Every position, except for the initial position, has exactly one parent. Every position will also have zero or more children. To determine the number of children at the current position, the following filter may be used:
currentposition: move countThe use of currentposition: prevents linearization within a line filter from restricting the visible moves to those in the line being processed.
The currentposition, initialposition, position, and positionid Filters
The currentposition filter yields the position that is currently being evaluated, curpos is a shorthand alias for currentposition. The position filter takes a single numeric argument and yields the position with the provided position ID. If there is no position with the specified position ID, position yields the None value. The positionid filter yields the numeric position ID of the current position. The initialposition filter yields the position that is the initial position of the game, it is equivalent to position 0. initialposition always matches as all games, even those with no moves, have an initial position.

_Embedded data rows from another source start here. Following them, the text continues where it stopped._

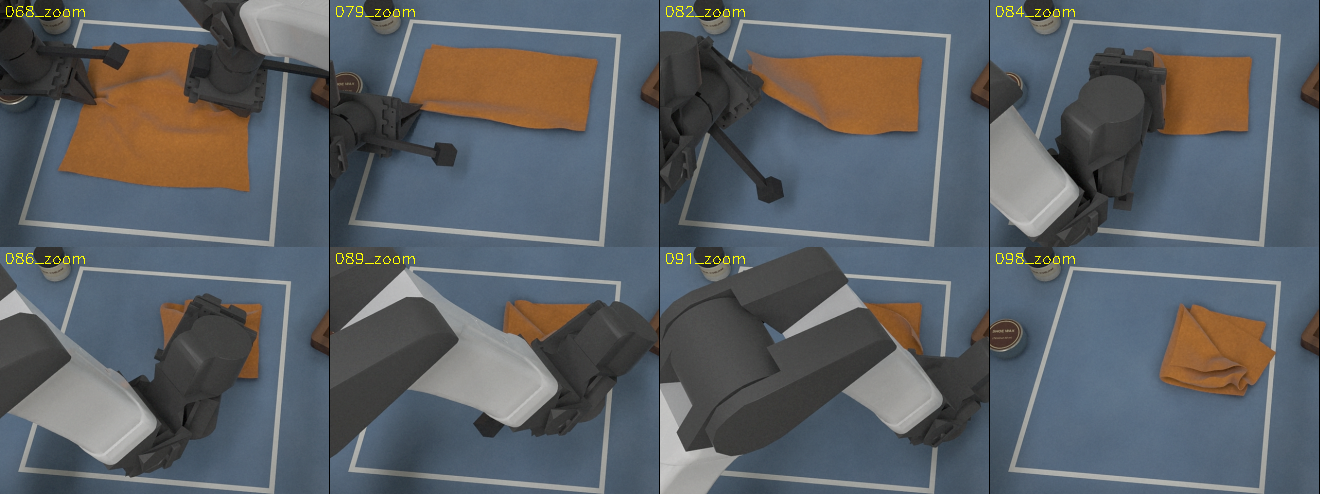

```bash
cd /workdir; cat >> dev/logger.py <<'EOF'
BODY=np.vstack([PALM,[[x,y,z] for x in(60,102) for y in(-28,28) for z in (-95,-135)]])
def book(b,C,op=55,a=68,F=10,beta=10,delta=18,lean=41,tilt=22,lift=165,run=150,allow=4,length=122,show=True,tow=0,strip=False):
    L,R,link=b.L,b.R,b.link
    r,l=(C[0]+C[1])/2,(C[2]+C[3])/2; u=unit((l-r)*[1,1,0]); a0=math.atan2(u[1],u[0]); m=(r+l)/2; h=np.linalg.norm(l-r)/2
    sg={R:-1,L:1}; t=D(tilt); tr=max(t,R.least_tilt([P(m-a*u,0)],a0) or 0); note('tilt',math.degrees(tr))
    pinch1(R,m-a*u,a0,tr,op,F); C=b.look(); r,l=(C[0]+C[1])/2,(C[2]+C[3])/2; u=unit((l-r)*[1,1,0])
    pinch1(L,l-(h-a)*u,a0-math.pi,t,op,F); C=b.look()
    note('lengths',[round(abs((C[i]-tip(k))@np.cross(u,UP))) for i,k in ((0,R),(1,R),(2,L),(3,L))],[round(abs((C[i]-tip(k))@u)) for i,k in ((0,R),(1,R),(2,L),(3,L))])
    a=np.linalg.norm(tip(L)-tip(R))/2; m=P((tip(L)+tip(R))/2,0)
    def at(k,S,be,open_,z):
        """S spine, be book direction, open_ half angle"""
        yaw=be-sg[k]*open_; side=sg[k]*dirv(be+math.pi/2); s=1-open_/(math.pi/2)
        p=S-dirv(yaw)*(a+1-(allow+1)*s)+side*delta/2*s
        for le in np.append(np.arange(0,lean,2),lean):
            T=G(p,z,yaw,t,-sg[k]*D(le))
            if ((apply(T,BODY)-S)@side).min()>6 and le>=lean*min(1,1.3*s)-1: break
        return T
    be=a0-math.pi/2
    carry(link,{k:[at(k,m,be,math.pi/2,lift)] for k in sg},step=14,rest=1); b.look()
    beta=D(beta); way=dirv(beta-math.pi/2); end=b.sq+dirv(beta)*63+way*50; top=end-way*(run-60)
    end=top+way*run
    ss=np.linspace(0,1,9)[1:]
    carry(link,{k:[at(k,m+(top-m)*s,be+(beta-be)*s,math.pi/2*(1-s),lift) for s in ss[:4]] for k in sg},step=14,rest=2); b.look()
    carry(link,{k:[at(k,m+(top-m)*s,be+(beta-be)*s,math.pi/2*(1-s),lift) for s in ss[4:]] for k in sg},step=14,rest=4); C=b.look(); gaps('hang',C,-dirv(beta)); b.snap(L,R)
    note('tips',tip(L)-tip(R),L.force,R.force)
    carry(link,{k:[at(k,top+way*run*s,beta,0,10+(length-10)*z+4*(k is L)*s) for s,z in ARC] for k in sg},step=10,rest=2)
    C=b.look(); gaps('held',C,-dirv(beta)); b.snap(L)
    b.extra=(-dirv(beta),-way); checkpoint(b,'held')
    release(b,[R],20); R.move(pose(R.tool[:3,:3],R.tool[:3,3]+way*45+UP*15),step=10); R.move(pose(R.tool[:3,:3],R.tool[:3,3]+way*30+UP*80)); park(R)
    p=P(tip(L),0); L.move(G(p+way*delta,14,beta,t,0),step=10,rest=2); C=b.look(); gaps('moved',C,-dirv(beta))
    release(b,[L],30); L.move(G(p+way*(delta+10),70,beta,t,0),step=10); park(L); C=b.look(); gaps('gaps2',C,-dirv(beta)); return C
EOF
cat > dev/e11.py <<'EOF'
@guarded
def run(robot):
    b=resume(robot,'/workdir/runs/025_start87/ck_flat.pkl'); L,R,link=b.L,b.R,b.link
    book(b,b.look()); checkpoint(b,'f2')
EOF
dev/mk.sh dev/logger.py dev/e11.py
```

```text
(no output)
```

The initial and terminal Filters
The initial filter matches if the current position is the initial position, i.e. the position with position id 0 and no parent. Note that while the initial position is usually the standard starting position in chess, this need not be the case if the FEN PGN tag is used to specify an alternate initial position for the game. initial is equivalent to not parent and positionid == 0.
The terminal filter matches if the current position ends the mainline or a variation, i.e. if the position has no children. terminal is equivalent to not child.
The mainline and variation Filters
A mainline position is one that can be reached from the initial position exclusively via primary moves, all other positions are variations. The mainline filter matches if the current position is a mainline position. The variation filter matches if the current position is a variation position. mainline is equivalent to not variation and depth == 0. variation is equivalent to not mainline and depth > 0.
The depth, distance, and lca Filters
The depth filter yields the variation depth of the current position, i.e. the number of secondary moves that need to be traversed from the initial position to reach the current position. The distance and lca filters each accept a parenthesized argument list containing two position arguments. The lca filter yields the position that is the LCA (latest common ancestor) of the provided positions. The distance filter yields the numeric distance between the provided positions, i.e. the sum of the number of moves separating each position from the LCA of the positions.
The virtualmainline Filter
The virtualmainline filter yields true if the current position is a virtual mainline position, i.e. if it can be reached from the initial position without traversing secondary moves when it is White to move.